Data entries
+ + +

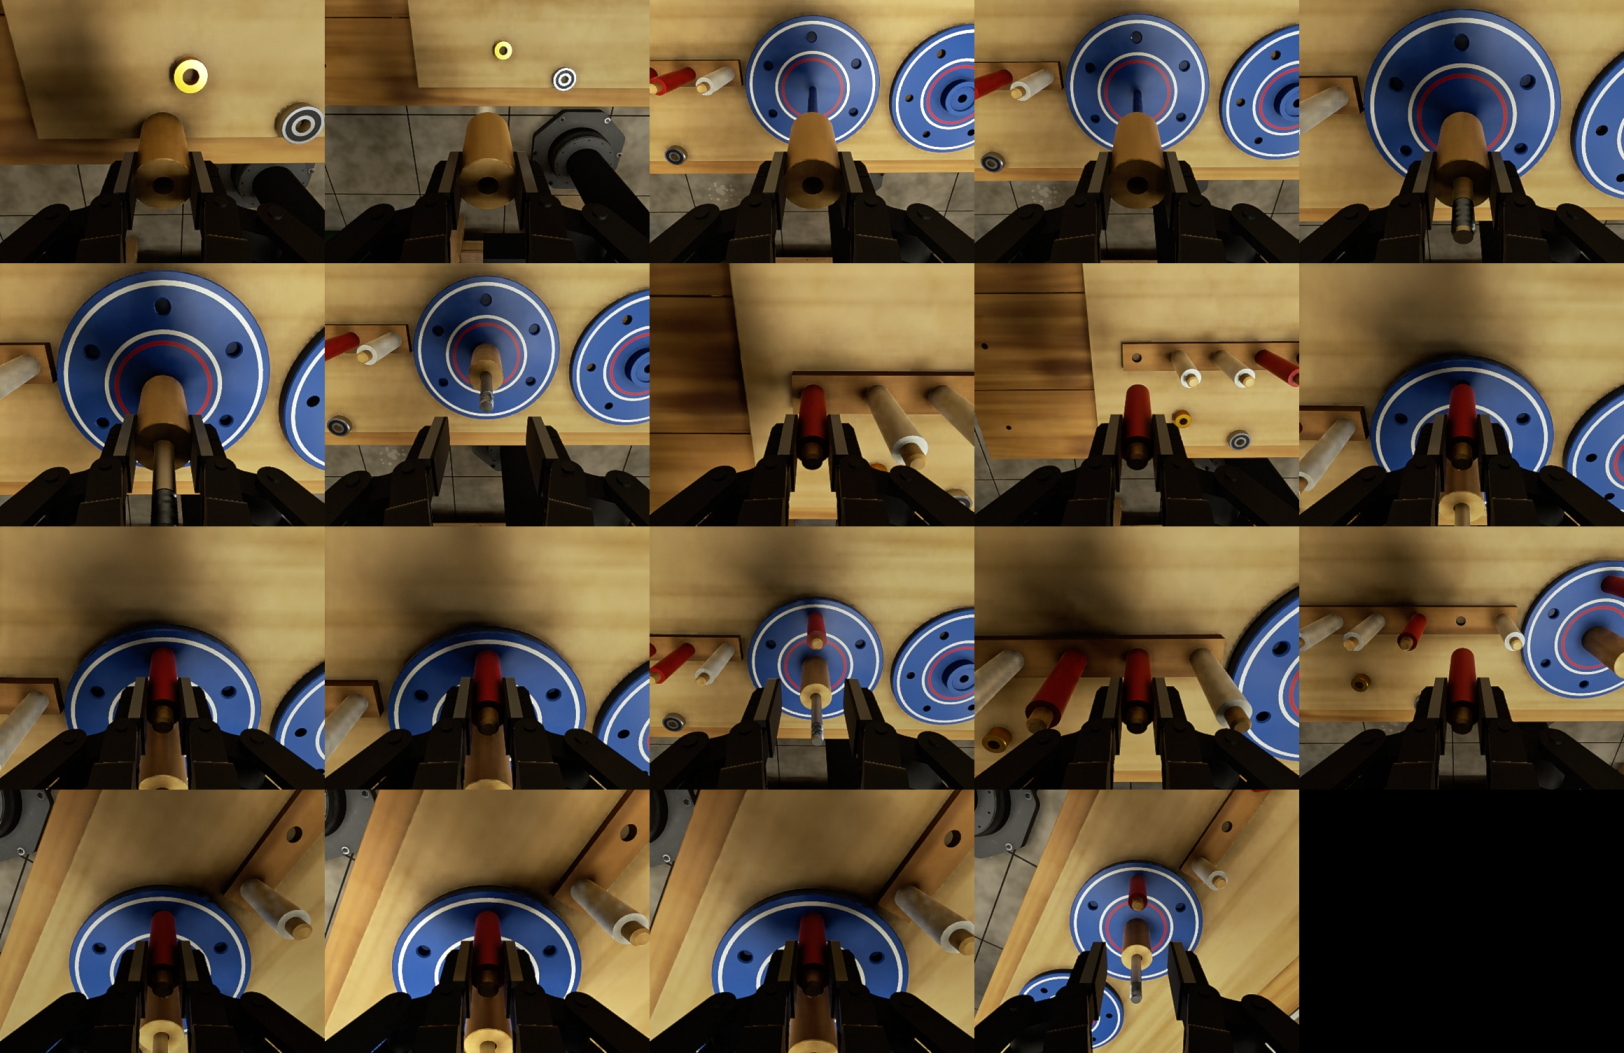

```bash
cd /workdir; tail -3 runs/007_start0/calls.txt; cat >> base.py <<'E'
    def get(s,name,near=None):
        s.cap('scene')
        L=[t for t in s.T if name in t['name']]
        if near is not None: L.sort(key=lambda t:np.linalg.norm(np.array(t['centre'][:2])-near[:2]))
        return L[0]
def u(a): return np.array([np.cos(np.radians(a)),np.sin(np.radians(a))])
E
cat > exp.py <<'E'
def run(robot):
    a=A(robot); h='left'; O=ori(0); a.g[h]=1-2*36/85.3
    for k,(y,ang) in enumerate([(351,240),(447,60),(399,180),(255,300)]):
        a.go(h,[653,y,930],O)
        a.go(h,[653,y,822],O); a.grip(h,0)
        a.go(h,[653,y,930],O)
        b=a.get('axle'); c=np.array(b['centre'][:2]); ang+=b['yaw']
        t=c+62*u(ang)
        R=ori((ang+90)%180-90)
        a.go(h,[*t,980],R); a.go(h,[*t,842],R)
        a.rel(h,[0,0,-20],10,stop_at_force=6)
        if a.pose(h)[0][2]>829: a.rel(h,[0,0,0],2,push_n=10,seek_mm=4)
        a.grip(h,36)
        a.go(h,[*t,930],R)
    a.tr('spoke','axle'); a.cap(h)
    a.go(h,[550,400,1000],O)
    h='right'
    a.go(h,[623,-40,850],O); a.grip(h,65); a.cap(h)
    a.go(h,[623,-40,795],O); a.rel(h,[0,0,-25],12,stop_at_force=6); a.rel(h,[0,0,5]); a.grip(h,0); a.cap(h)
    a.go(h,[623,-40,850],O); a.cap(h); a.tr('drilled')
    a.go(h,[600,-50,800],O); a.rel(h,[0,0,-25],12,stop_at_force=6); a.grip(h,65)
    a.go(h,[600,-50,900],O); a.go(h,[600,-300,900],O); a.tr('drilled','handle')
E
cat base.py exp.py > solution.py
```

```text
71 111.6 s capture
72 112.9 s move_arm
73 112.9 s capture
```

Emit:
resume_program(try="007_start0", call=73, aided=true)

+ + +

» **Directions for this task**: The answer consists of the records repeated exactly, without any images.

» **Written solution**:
```bash
cd /workdir; tail -3 runs/007_start0/calls.txt; cat >> base.py <<'E'
    def get(s,name,near=None):
        s.cap('scene')
        L=[t for t in s.T if name in t['name']]
        if near is not None: L.sort(key=lambda t:np.linalg.norm(np.array(t['centre'][:2])-near[:2]))
        return L[0]
def u(a): return np.array([np.cos(np.radians(a)),np.sin(np.radians(a))])
E
cat > exp.py <<'E'
def run(robot):
    a=A(robot); h='left'; O=ori(0); a.g[h]=1-2*36/85.3
    for k,(y,ang) in enumerate([(351,240),(447,60),(399,180),(255,300)]):
        a.go(h,[653,y,930],O)
        a.go(h,[653,y,822],O); a.grip(h,0)
        a.go(h,[653,y,930],O)
        b=a.get('axle'); c=np.array(b['centre'][:2]); ang+=b['yaw']
        t=c+62*u(ang)
        R=ori((ang+90)%180-90)
        a.go(h,[*t,980],R); a.go(h,[*t,842],R)
        a.rel(h,[0,0,-20],10,stop_at_force=6)
        if a.pose(h)[0][2]>829: a.rel(h,[0,0,0],2,push_n=10,seek_mm=4)
        a.grip(h,36)
        a.go(h,[*t,930],R)
    a.tr('spoke','axle'); a.cap(h)
    a.go(h,[550,400,1000],O)
    h='right'
    a.go(h,[623,-40,850],O); a.grip(h,65); a.cap(h)
    a.go(h,[623,-40,795],O); a.rel(h,[0,0,-25],12,stop_at_force=6); a.rel(h,[0,0,5]); a.grip(h,0); a.cap(h)
    a.go(h,[623,-40,850],O); a.cap(h); a.tr('drilled')
    a.go(h,[600,-50,800],O); a.rel(h,[0,0,-25],12,stop_at_force=6); a.grip(h,65)
    a.go(h,[600,-50,900],O); a.go(h,[600,-300,900],O); a.tr('drilled','handle')
E
cat base.py exp.py > solution.py
```

```text
71 111.6 s capture
72 112.9 s move_arm
73 112.9 s capture
```

Emit:
resume_program(try="007_start0", call=73, aided=true)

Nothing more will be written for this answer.